Ему вообще претило все, что «пахнет президиумом». Рядом со Светловым неловко было потрясать званиями, регалиями, лауреатством: вся напускная напыщенность мгновенно могла слинять под одной из его ироничных фраз, вроде: «Старик, ты начал писать мемуары? Слава Эренбурга не дает тебе покоя?»
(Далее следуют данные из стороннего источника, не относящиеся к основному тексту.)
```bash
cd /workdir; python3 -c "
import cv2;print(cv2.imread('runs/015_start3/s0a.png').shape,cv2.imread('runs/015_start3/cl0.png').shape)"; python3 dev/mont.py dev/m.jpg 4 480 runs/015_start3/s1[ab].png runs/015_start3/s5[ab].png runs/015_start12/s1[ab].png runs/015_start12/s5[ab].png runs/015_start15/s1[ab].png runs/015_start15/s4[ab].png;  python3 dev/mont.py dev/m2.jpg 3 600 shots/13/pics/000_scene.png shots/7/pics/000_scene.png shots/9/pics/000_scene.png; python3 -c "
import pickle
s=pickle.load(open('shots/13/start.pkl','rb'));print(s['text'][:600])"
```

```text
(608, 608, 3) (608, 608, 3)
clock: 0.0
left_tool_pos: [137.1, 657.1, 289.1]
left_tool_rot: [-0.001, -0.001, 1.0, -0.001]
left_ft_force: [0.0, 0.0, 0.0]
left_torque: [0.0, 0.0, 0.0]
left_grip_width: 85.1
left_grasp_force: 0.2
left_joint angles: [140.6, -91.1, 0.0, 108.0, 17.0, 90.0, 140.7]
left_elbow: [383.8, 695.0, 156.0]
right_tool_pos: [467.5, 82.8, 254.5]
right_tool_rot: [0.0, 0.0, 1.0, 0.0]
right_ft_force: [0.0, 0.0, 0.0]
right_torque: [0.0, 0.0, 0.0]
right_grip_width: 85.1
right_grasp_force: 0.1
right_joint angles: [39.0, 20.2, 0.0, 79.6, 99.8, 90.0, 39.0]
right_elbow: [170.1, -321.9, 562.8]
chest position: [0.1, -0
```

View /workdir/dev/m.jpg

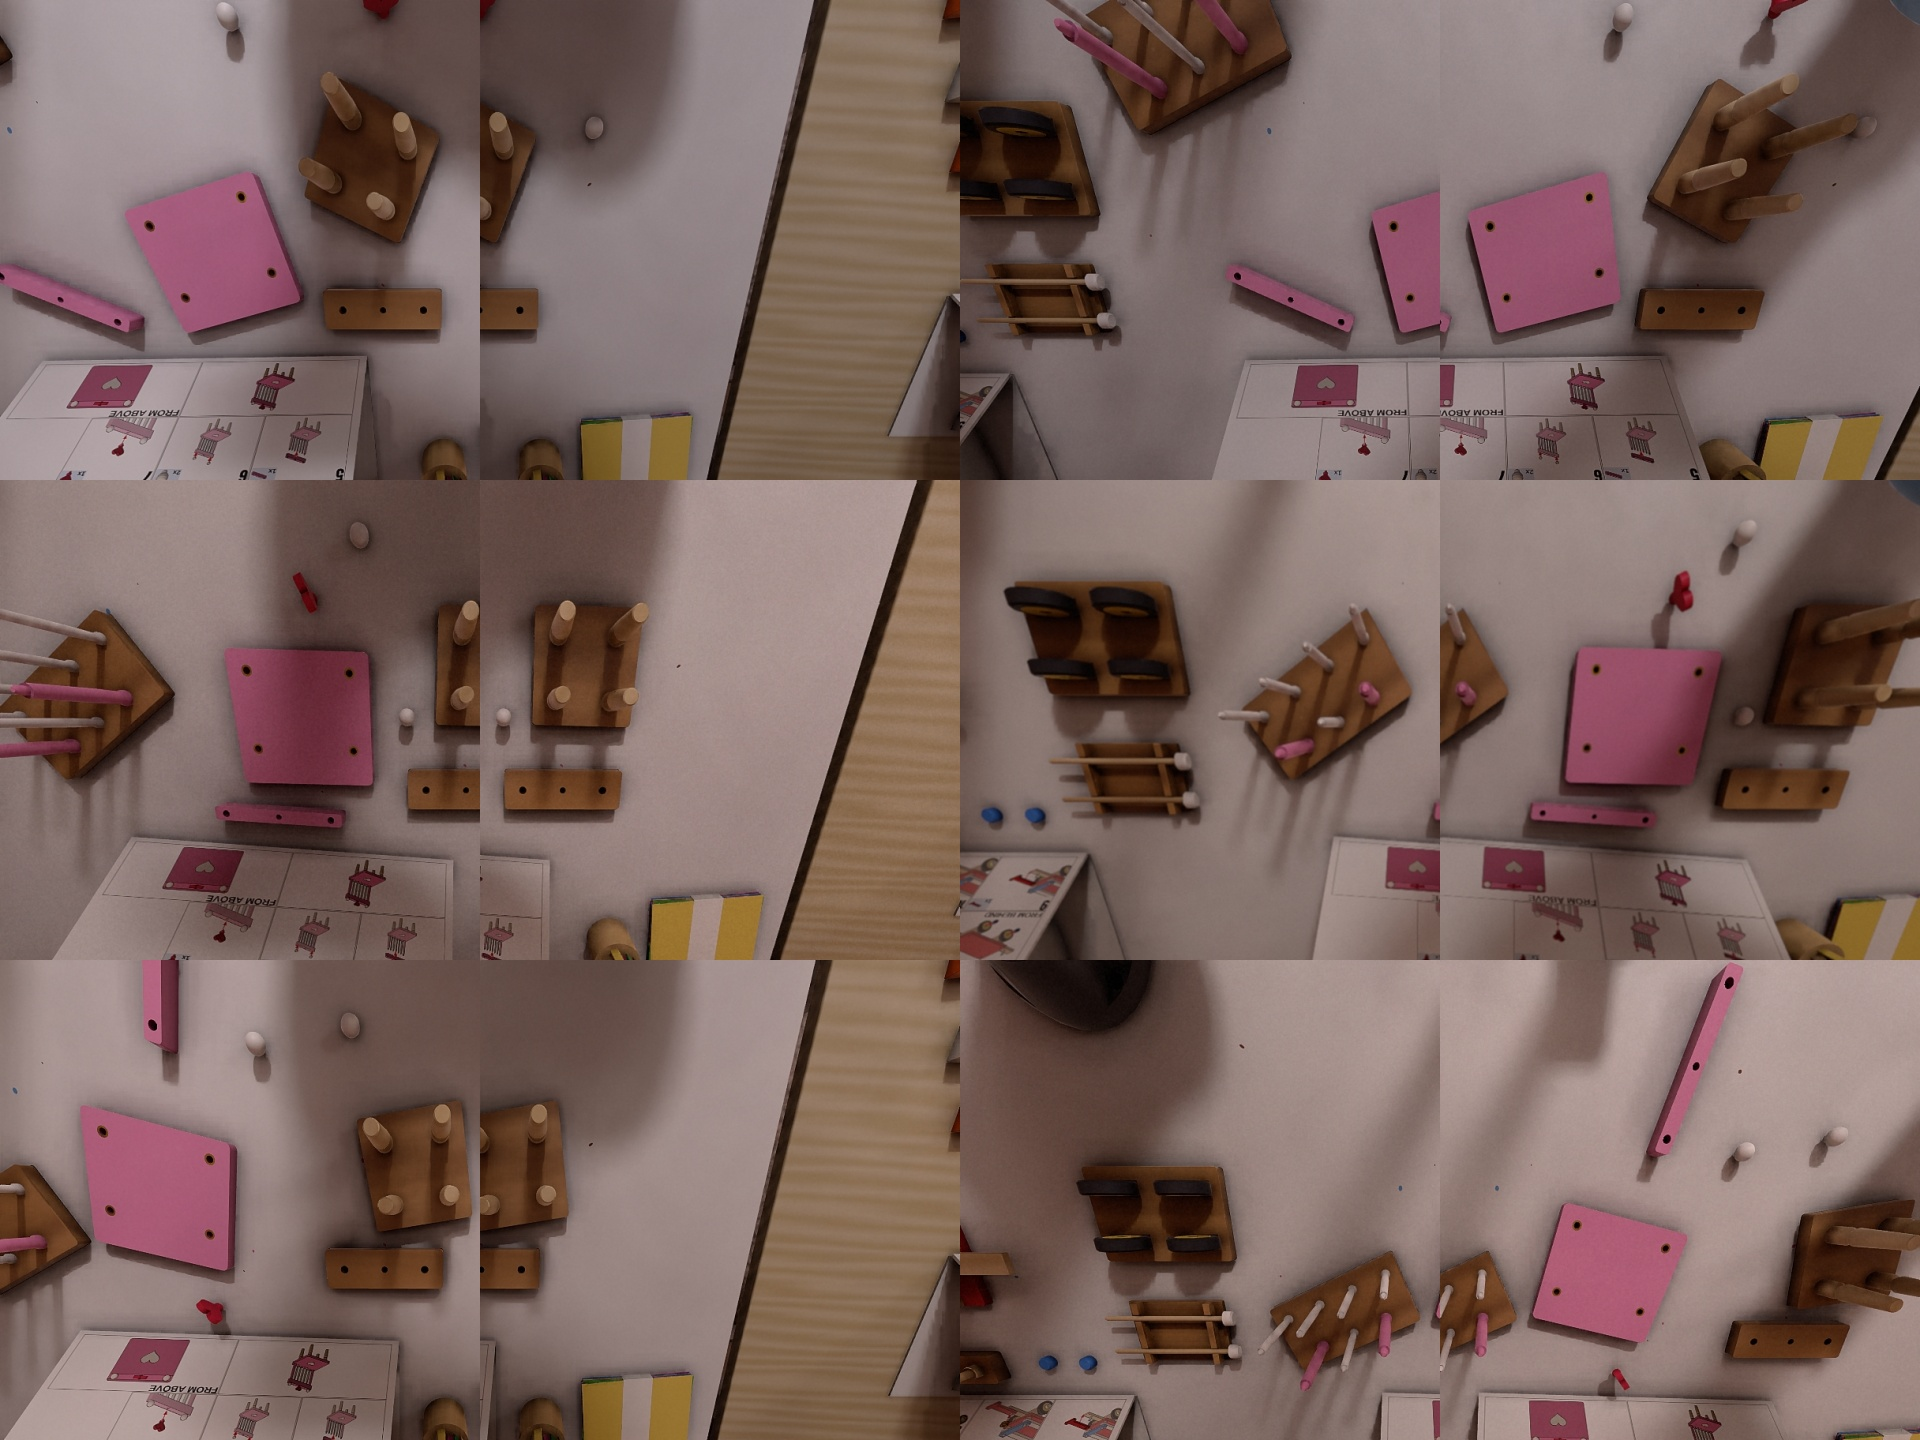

Это природный юмор, самоирония помогали поэту переживать трудные времена, когда, несмотря на боевые заслуги перед Родиной, талант и всесоюзную славу, в послевоенные годы он был в опале – его не печатали, не упоминали критики. В подлую эпоху борьбы с космополитизмом ему не простили излишнюю вольность в высказываниях, некрасиво напомнили фамилию Шейкман. Он преподавал, переводил и работал «в стол» … Лишь с конца 50-х годов началась публикация его новых сборников, где романтик Светлов предстал поэтом раздумий, поэтом-собеседником:

Нет! Жизнь моя не стала ржавой,
Не оскудело бытие…
Поэзия – моя держава,
Я вечный подданный ее.
Не только в строчках воспаленных
Я дань эпохе приношу, –
Пишу для будущих влюбленных
И для расставшихся пишу.
О, сколько мной уже забыто,
Пока я шел издалека!
Уже на юности прибита
Мемориальная доска.
Но все ж дела не так уж плохи,
Но я читателю знаком –
Шагал я долго по эпохе
И в обуви и босиком…

Последние его годы, когда он мог говорить с читателем, наверное были для Светлова более счастливыми, хотя умирал он от тяжелой болезни. В 1957 году он написал стихотворение «Бессмертие»:

Как мальчики, мечтая о победах,
Умчались в неизвестные края
Два ангела на двух велосипедах –
Любовь моя и молодость моя.
Иду по следу. Трассу изучаю.
Здесь шина выдохлась, а здесь
прокол,
А здесь подъем – здесь юность
излучает
День моего вступленья в комсомол...
И вспоминая молодость былую,
Я покидаю должность старика,
И юности румяная щека
Опять передо мной для поцелуя.

Ушел Светлов, сохраняя в душе свет. 


Как много хорошего ушло вместе с ним. Определить, что именно – невозможно. Не только талант, как бы ни был он велик, не только доброта, остроумие, нравственное достоинство, помощь в поддержке сотням людей. Неопределимо – обаяние. А главное – Светлов был предметом общей непрестанной любви. Если был, значит, заслужил».
Так в день смерти поэта написал в своем дневнике Павел Антокольский.

 


Сегодня на доме Светлова в проезде Художественного театра висит мемориальная доска: характерный светловский профиль, стандартный текст... Светлов был бы не Светловым, если бы под конец своей жизни, предчувствуя эту мемориальность, не посмеялся над ней и не предложил два варианта надписи на этой доске. Первый: «В этом доме жил и не работал Михаил Светлов...», а второй: «Здесь жил и от этого умер...». Далее по тексту, который хочется дописать: честный, мужественный, благородный, умный и добрый в своей иронии человек и талантливый писатель. И след по себе оставил светлый, чистый, прекрасный.